You can do nothing – if the infestation is just one or two plants here or there, then your horses are unlikely to eat them as long as there is enough other foliage available. If they do eat them, there is just a minute chance that the toxic effect will be seriously lasting – when liver damage occurs, it is irreversible but often, through regeneration, the rest of the liver is quite capable of coping with this.‡ Having said that, cumulatively, at a given moment it will come to a dangerous tipping-point, certainly with ragwort.
Or you can do something – which is basically rip out as many of the plants as you possibly can and dispose of them where they will not get mixed with grass used for hay. The hellish part of it is that you will clear the whole field, turn around and see that you have missed a horrifying number of plants. Then you will go back the next day and wonder if you really did clear the field or just dream it! But persevere – keep pulling them out and disposing of them sensibly. An infestation in surrounding fields will of course be of no assistance. Irrespective of your care and attention, the seeds will cross the boundary, however annoyed you might get with them; but then you wanted a horse! And don’t forget that current agricultural techniques have all but destroyed the natural habitats of many indigenous wild flowers – and their guests; the roadside verges are one of the few refuges for this very important, if annoying, flora and even there they are under threat with many councils clearing the verges in the interests of road-safety.
If you are in the position to do so (and accept the inherent disadvantages), you can use artificial fertilisers on your field to good effect; it would appear that the working is two-fold: apart from the obvious thickening of the grass mat to the exclusion of the plants, ragwort also appears to react adversely to artificial fertiliser.
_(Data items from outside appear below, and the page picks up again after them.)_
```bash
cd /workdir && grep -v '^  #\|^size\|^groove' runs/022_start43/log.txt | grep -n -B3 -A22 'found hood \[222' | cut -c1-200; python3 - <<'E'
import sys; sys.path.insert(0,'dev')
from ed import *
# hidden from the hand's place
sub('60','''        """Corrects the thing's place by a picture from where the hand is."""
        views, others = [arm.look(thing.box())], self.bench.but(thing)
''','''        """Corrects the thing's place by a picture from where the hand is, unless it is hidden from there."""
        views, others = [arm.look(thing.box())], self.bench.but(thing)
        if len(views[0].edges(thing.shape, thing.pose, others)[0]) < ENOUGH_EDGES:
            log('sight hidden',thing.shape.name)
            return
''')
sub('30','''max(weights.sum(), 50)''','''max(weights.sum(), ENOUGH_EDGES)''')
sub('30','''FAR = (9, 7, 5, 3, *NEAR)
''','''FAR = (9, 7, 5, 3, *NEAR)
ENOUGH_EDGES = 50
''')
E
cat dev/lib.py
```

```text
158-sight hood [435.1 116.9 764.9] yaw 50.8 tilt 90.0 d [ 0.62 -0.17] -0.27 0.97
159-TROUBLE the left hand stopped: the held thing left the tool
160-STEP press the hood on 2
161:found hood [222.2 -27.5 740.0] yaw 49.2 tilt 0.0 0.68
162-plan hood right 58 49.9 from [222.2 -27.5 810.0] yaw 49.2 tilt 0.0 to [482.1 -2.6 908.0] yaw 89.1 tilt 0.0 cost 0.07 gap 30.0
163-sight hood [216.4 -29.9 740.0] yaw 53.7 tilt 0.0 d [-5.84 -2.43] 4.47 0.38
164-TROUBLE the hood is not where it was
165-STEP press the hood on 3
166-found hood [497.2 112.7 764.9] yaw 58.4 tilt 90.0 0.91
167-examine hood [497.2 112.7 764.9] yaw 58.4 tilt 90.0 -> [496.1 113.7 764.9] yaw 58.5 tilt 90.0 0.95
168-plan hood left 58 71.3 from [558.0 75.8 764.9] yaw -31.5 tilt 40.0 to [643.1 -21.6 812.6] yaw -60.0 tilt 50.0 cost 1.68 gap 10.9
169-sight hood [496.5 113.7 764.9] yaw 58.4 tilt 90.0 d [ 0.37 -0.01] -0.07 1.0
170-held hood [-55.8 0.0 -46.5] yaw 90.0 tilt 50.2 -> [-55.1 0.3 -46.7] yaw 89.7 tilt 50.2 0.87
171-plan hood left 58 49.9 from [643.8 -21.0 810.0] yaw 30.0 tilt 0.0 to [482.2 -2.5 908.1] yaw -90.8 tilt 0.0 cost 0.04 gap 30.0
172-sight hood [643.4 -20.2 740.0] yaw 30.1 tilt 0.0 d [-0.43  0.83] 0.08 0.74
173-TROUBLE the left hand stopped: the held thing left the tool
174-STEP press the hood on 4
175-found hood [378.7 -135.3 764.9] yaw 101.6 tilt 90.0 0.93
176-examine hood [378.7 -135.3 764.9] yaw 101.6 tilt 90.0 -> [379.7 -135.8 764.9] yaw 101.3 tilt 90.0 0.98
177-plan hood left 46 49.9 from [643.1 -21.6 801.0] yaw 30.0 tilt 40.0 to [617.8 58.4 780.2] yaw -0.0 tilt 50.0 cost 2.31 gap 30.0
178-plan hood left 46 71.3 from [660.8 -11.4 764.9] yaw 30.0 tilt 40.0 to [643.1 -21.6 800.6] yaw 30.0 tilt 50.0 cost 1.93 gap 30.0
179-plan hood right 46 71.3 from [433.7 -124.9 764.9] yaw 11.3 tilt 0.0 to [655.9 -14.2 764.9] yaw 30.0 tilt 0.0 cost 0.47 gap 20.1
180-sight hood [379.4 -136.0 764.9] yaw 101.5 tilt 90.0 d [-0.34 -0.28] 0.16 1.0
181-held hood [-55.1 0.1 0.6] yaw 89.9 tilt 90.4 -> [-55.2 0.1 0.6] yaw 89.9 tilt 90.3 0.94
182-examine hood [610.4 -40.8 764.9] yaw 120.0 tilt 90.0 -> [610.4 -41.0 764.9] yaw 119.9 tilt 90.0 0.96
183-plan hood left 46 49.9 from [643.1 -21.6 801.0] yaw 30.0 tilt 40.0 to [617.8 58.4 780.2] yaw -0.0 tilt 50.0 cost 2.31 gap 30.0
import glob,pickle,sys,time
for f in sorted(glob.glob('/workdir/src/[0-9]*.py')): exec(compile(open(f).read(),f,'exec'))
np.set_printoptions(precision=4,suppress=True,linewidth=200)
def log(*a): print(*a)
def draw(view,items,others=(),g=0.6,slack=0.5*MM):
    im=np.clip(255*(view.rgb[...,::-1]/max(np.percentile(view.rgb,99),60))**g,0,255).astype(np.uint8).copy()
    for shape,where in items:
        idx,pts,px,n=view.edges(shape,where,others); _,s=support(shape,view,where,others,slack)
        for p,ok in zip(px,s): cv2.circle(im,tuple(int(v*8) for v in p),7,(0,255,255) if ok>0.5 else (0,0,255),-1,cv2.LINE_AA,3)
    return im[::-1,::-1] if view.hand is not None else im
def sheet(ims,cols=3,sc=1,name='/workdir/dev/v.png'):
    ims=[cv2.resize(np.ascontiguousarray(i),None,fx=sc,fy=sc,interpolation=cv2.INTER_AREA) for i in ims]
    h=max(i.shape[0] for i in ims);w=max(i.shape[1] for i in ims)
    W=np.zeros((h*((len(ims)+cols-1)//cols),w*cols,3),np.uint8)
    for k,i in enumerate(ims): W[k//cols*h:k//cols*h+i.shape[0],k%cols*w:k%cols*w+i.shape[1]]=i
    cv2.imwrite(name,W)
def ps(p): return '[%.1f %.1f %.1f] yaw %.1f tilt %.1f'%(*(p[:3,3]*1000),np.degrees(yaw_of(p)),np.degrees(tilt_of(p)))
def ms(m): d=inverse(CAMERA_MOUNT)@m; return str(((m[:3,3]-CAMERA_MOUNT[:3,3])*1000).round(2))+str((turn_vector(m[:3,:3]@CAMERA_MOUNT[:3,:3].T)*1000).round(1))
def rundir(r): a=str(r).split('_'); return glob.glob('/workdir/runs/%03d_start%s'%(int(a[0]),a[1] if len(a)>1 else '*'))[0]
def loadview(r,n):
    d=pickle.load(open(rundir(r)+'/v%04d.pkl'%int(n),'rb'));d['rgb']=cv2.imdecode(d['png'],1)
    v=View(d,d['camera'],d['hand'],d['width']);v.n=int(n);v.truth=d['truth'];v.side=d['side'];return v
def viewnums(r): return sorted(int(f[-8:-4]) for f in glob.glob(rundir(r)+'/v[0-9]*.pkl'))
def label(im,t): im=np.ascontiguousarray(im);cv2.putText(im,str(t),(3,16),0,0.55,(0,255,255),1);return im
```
Of course, if you have a true meadow and not a lush mown cricket-pitch, the use of fertiliser is not really a good idea.
As a final word, two other plants that can pose a problem – with the same cause as ragwort, namely alkaloids – are the Datura and the Deadly Nightshade. Both belong to the potato family (as do the tomato, paprika and chilli pepper!) Solanaceae and both are found wild, and in the case of Datura, cultivated.
†Northern Hemisphere, obviously – maybe with the exception of the Manchester area!